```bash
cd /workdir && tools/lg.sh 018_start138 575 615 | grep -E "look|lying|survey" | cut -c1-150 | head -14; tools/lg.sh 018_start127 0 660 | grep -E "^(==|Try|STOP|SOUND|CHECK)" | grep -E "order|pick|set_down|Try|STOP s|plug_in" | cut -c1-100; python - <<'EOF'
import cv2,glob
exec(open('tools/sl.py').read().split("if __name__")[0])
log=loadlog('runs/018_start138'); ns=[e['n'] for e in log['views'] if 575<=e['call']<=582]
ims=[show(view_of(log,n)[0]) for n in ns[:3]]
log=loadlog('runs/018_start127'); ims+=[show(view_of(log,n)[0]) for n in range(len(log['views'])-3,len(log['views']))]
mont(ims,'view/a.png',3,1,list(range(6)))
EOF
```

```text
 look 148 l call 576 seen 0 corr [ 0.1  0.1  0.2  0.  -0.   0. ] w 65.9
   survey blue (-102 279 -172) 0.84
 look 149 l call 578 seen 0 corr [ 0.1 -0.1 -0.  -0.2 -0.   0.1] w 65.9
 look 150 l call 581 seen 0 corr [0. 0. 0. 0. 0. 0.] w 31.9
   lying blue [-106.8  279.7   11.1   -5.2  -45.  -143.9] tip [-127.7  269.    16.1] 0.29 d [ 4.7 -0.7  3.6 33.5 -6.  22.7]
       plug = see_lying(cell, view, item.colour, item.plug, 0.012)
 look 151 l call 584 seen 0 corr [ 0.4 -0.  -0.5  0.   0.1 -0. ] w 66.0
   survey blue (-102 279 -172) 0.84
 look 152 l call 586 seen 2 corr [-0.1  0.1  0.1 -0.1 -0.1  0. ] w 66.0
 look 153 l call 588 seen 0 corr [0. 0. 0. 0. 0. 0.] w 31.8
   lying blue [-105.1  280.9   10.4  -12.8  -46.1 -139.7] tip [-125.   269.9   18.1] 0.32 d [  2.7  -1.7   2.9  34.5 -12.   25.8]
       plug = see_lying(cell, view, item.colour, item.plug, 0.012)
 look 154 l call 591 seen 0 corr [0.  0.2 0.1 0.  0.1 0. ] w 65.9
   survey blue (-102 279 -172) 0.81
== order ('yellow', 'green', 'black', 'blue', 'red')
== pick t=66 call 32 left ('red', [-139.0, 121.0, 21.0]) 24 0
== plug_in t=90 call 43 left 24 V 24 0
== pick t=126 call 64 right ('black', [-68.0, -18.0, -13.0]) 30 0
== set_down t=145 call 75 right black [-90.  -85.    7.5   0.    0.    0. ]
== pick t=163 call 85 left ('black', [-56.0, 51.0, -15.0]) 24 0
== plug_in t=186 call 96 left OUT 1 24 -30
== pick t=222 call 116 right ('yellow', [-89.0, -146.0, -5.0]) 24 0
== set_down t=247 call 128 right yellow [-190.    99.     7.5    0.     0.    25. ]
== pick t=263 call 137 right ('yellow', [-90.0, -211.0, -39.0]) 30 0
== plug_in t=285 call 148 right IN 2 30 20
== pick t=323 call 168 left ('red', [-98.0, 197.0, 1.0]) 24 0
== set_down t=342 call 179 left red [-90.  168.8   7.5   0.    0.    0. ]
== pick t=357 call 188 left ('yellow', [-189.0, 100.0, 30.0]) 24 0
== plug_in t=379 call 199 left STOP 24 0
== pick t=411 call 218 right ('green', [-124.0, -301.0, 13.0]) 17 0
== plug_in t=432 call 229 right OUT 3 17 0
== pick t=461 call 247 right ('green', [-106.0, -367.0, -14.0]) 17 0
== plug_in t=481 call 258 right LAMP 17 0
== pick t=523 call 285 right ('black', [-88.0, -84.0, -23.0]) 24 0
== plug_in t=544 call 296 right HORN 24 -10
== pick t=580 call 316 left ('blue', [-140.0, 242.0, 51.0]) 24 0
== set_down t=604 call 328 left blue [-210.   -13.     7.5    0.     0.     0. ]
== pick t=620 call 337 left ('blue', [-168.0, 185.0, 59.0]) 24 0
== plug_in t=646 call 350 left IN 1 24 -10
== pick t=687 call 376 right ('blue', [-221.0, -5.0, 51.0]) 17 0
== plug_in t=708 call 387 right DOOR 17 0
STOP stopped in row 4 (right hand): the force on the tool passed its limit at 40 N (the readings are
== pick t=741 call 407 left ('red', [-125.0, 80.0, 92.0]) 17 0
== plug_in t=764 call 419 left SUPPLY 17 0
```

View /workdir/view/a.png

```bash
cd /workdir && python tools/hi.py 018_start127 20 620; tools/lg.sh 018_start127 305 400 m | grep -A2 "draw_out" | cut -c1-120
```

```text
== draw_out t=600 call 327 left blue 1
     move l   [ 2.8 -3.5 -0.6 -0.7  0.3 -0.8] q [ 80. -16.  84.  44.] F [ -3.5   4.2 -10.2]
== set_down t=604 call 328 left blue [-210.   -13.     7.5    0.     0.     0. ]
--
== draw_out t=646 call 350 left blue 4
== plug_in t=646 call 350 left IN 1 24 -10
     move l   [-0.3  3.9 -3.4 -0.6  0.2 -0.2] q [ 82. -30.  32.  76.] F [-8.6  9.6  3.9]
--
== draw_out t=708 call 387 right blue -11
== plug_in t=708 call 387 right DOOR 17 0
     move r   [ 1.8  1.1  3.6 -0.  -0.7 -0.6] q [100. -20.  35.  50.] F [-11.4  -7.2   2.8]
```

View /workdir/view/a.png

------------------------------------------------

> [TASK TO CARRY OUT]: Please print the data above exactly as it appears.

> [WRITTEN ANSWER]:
```bash
cd /workdir && tools/lg.sh 018_start138 575 615 | grep -E "look|lying|survey" | cut -c1-150 | head -14; tools/lg.sh 018_start127 0 660 | grep -E "^(==|Try|STOP|SOUND|CHECK)" | grep -E "order|pick|set_down|Try|STOP s|plug_in" | cut -c1-100; python - <<'EOF'
import cv2,glob
exec(open('tools/sl.py').read().split("if __name__")[0])
log=loadlog('runs/018_start138'); ns=[e['n'] for e in log['views'] if 575<=e['call']<=582]
ims=[show(view_of(log,n)[0]) for n in ns[:3]]
log=loadlog('runs/018_start127'); ims+=[show(view_of(log,n)[0]) for n in range(len(log['views'])-3,len(log['views']))]
mont(ims,'view/a.png',3,1,list(range(6)))
EOF
```

```text
 look 148 l call 576 seen 0 corr [ 0.1  0.1  0.2  0.  -0.   0. ] w 65.9
   survey blue (-102 279 -172) 0.84
 look 149 l call 578 seen 0 corr [ 0.1 -0.1 -0.  -0.2 -0.   0.1] w 65.9
 look 150 l call 581 seen 0 corr [0. 0. 0. 0. 0. 0.] w 31.9
   lying blue [-106.8  279.7   11.1   -5.2  -45.  -143.9] tip [-127.7  269.    16.1] 0.29 d [ 4.7 -0.7  3.6 33.5 -6.  22.7]
       plug = see_lying(cell, view, item.colour, item.plug, 0.012)
 look 151 l call 584 seen 0 corr [ 0.4 -0.  -0.5  0.   0.1 -0. ] w 66.0
   survey blue (-102 279 -172) 0.84
 look 152 l call 586 seen 2 corr [-0.1  0.1  0.1 -0.1 -0.1  0. ] w 66.0
 look 153 l call 588 seen 0 corr [0. 0. 0. 0. 0. 0.] w 31.8
   lying blue [-105.1  280.9   10.4  -12.8  -46.1 -139.7] tip [-125.   269.9   18.1] 0.32 d [  2.7  -1.7   2.9  34.5 -12.   25.8]
       plug = see_lying(cell, view, item.colour, item.plug, 0.012)
 look 154 l call 591 seen 0 corr [0.  0.2 0.1 0.  0.1 0. ] w 65.9
   survey blue (-102 279 -172) 0.81
== order ('yellow', 'green', 'black', 'blue', 'red')
== pick t=66 call 32 left ('red', [-139.0, 121.0, 21.0]) 24 0
== plug_in t=90 call 43 left 24 V 24 0
== pick t=126 call 64 right ('black', [-68.0, -18.0, -13.0]) 30 0
== set_down t=145 call 75 right black [-90.  -85.    7.5   0.    0.    0. ]
== pick t=163 call 85 left ('black', [-56.0, 51.0, -15.0]) 24 0
== plug_in t=186 call 96 left OUT 1 24 -30
== pick t=222 call 116 right ('yellow', [-89.0, -146.0, -5.0]) 24 0
== set_down t=247 call 128 right yellow [-190.    99.     7.5    0.     0.    25. ]
== pick t=263 call 137 right ('yellow', [-90.0, -211.0, -39.0]) 30 0
== plug_in t=285 call 148 right IN 2 30 20
== pick t=323 call 168 left ('red', [-98.0, 197.0, 1.0]) 24 0
== set_down t=342 call 179 left red [-90.  168.8   7.5   0.    0.    0. ]
== pick t=357 call 188 left ('yellow', [-189.0, 100.0, 30.0]) 24 0
== plug_in t=379 call 199 left STOP 24 0
== pick t=411 call 218 right ('green', [-124.0, -301.0, 13.0]) 17 0
== plug_in t=432 call 229 right OUT 3 17 0
== pick t=461 call 247 right ('green', [-106.0, -367.0, -14.0]) 17 0
== plug_in t=481 call 258 right LAMP 17 0
== pick t=523 call 285 right ('black', [-88.0, -84.0, -23.0]) 24 0
== plug_in t=544 call 296 right HORN 24 -10
== pick t=580 call 316 left ('blue', [-140.0, 242.0, 51.0]) 24 0
== set_down t=604 call 328 left blue [-210.   -13.     7.5    0.     0.     0. ]
== pick t=620 call 337 left ('blue', [-168.0, 185.0, 59.0]) 24 0
== plug_in t=646 call 350 left IN 1 24 -10
== pick t=687 call 376 right ('blue', [-221.0, -5.0, 51.0]) 17 0
== plug_in t=708 call 387 right DOOR 17 0
STOP stopped in row 4 (right hand): the force on the tool passed its limit at 40 N (the readings are
== pick t=741 call 407 left ('red', [-125.0, 80.0, 92.0]) 17 0
== plug_in t=764 call 419 left SUPPLY 17 0
```

View /workdir/view/a.png

```bash
cd /workdir && python tools/hi.py 018_start127 20 620; tools/lg.sh 018_start127 305 400 m | grep -A2 "draw_out" | cut -c1-120
```

```text
== draw_out t=600 call 327 left blue 1
     move l   [ 2.8 -3.5 -0.6 -0.7  0.3 -0.8] q [ 80. -16.  84.  44.] F [ -3.5   4.2 -10.2]
== set_down t=604 call 328 left blue [-210.   -13.     7.5    0.     0.     0. ]
--
== draw_out t=646 call 350 left blue 4
== plug_in t=646 call 350 left IN 1 24 -10
     move l   [-0.3  3.9 -3.4 -0.6  0.2 -0.2] q [ 82. -30.  32.  76.] F [-8.6  9.6  3.9]
--
== draw_out t=708 call 387 right blue -11
== plug_in t=708 call 387 right DOOR 17 0
     move r   [ 1.8  1.1  3.6 -0.  -0.7 -0.6] q [100. -20.  35.  50.] F [-11.4  -7.2   2.8]
```

View /workdir/view/a.png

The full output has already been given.